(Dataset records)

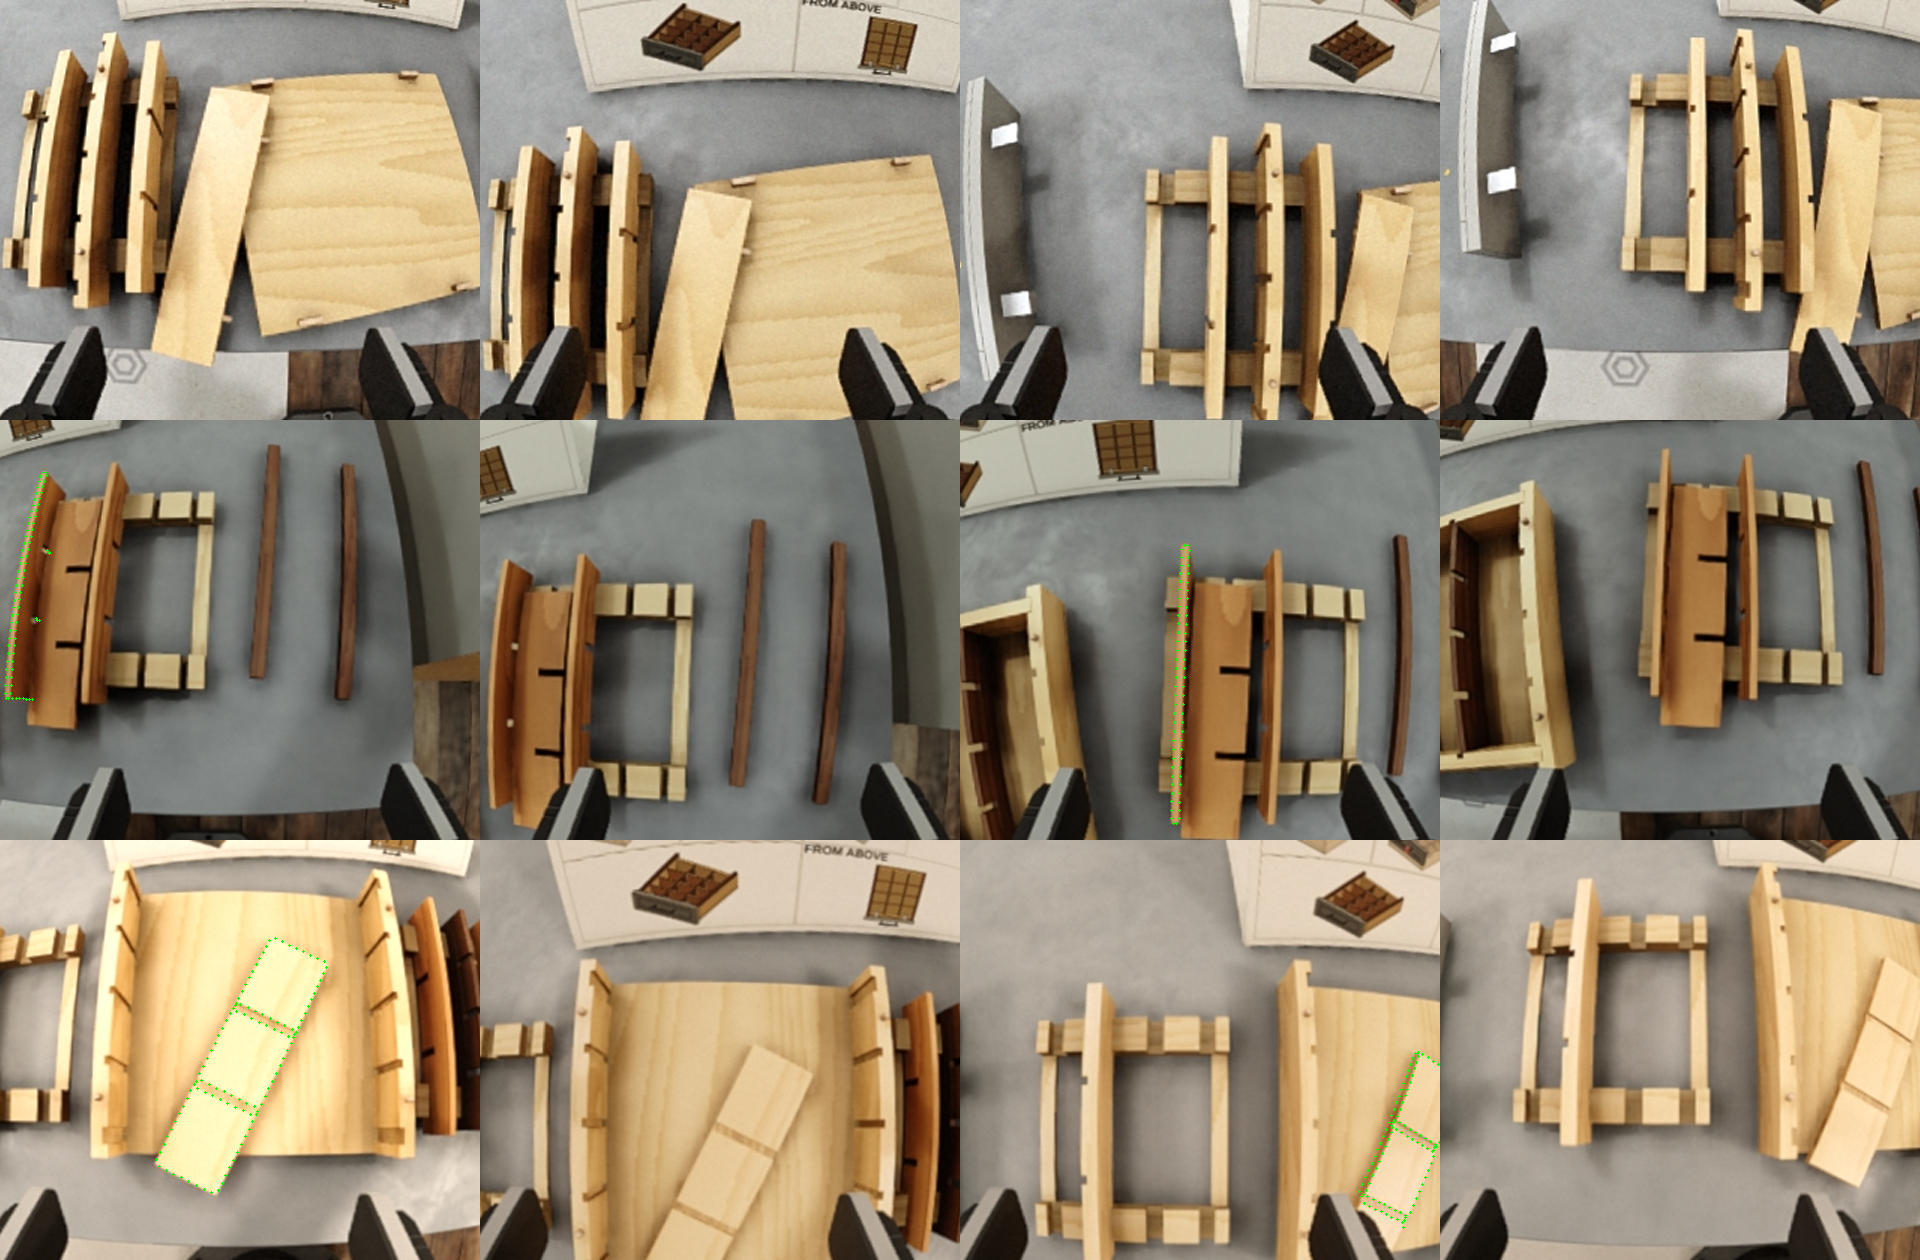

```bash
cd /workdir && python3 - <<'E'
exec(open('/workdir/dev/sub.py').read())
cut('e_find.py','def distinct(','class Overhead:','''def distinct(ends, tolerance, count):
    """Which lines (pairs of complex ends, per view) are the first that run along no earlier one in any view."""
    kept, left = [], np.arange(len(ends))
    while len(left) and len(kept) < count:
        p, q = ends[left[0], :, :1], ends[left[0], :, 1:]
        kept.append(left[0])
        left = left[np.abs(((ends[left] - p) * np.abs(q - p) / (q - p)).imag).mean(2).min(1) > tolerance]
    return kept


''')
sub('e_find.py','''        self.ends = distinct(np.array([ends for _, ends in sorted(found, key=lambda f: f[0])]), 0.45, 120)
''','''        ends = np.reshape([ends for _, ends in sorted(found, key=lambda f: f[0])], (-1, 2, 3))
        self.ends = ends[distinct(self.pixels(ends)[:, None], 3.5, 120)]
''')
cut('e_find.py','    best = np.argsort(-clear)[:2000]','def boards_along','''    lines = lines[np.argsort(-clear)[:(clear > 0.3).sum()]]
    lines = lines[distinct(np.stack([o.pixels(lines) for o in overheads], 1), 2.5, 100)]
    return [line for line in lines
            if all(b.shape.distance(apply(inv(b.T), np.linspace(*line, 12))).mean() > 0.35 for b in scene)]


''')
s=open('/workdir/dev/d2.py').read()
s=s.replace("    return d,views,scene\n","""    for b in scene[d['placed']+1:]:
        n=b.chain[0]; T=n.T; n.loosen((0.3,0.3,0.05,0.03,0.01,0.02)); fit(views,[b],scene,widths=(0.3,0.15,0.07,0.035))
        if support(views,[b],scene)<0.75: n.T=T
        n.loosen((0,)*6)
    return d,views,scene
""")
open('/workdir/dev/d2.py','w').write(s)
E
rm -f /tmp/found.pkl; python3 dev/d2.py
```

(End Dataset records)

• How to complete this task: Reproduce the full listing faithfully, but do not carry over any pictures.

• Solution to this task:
```bash
cd /workdir && python3 - <<'E'
exec(open('/workdir/dev/sub.py').read())
cut('e_find.py','def distinct(','class Overhead:','''def distinct(ends, tolerance, count):
    """Which lines (pairs of complex ends, per view) are the first that run along no earlier one in any view."""
    kept, left = [], np.arange(len(ends))
    while len(left) and len(kept) < count:
        p, q = ends[left[0], :, :1], ends[left[0], :, 1:]
        kept.append(left[0])
        left = left[np.abs(((ends[left] - p) * np.abs(q - p) / (q - p)).imag).mean(2).min(1) > tolerance]
    return kept


''')
sub('e_find.py','''        self.ends = distinct(np.array([ends for _, ends in sorted(found, key=lambda f: f[0])]), 0.45, 120)
''','''        ends = np.reshape([ends for _, ends in sorted(found, key=lambda f: f[0])], (-1, 2, 3))
        self.ends = ends[distinct(self.pixels(ends)[:, None], 3.5, 120)]
''')
cut('e_find.py','    best = np.argsort(-clear)[:2000]','def boards_along','''    lines = lines[np.argsort(-clear)[:(clear > 0.3).sum()]]
    lines = lines[distinct(np.stack([o.pixels(lines) for o in overheads], 1), 2.5, 100)]
    return [line for line in lines
            if all(b.shape.distance(apply(inv(b.T), np.linspace(*line, 12))).mean() > 0.35 for b in scene)]


''')
s=open('/workdir/dev/d2.py').read()
s=s.replace("    return d,views,scene\n","""    for b in scene[d['placed']+1:]:
        n=b.chain[0]; T=n.T; n.loosen((0.3,0.3,0.05,0.03,0.01,0.02)); fit(views,[b],scene,widths=(0.3,0.15,0.07,0.035))
        if support(views,[b],scene)<0.75: n.T=T
        n.loosen((0,)*6)
    return d,views,scene
""")
open('/workdir/dev/d2.py','w').write(s)
E
rm -f /tmp/found.pkl; python3 dev/d2.py
```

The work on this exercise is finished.